Deciphering molecular mechanism of amyloid inhibition through docking studies between amyloid beta peptide and selected small molecules

Abstract

The misfolding and aggregation of proteins into amyloids has been linked to a large group of variety amyloid -related diseases. This group consists of variety human diseases such as Alzheimers disease, Parkinson’s disease, Hungtington’s disease, atherosclerosis etc. Aggregation of proteins, such as aâ in Alzheimer’s disease, appears to lead to the formation of toxic assemblies.
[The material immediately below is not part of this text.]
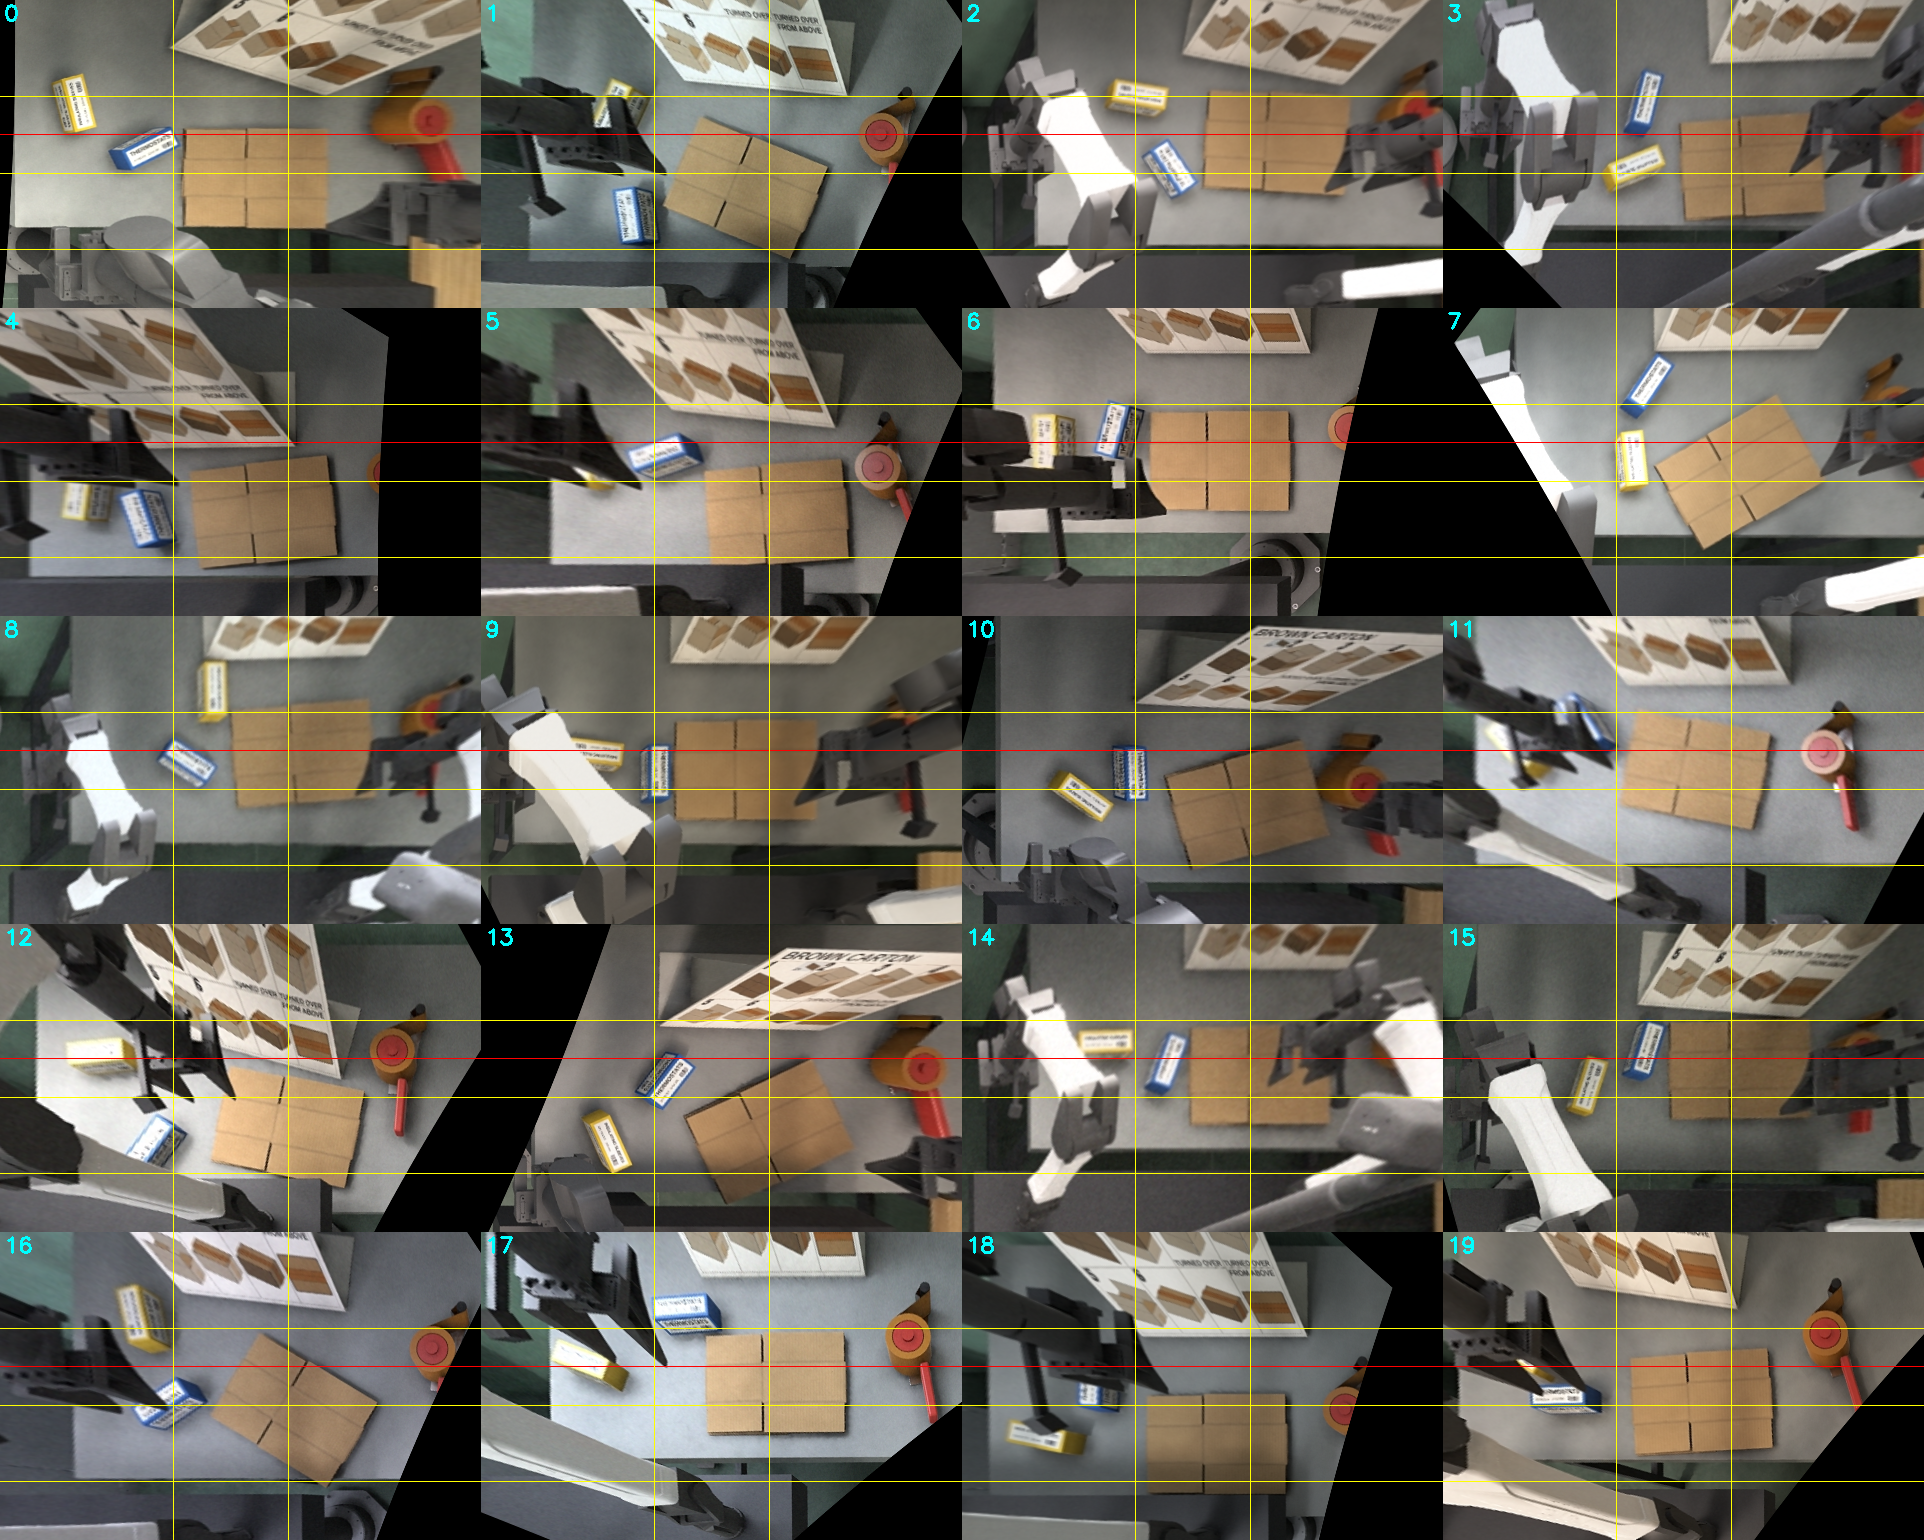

These assemblies can be very small in size like oligomers(consisting of very few proteins) and can reach a maximum of thousands of proteins which leads to fibril formation. It has been found out that inhibiting the aggregation of these proteins could slow down the process of formation of these neurodegerative diseases. But still there is truancy of a possible therapy that could effectively prevent the formation of amyloid fibrils. Thus in present study we try to understand the mechanism by which the small compounds which we have selected inhibits the target protein or the amyloid beta peptide. Here we understand the type of interaction and whether the compounds binds near the amyloidogenic region. We have also tried to understand the binding between two amyloid protein. Here we have choosen an amyloidogenic protein beta amyloid (1-42), pdbid-1IYT, that is processed from the amyloid precursor protein(APP). While best known as the component of amyloid plaques in association with Alzheimer’s disease, as A-beta is the main component of certain deposits found in the brain of patients with Alzheimer’s disease. The small compounds selected here are mostly cholesterol reducing agents such as statins, wine related compounds, green tea related components, polyphenols, phenothiazines. These compounds are found to inhibit amyloid fibrillogenesis in vivo. So here we adduce a mechanism by which these small compounds inhibit the aggregation of amyloid beta(1-42)peptide.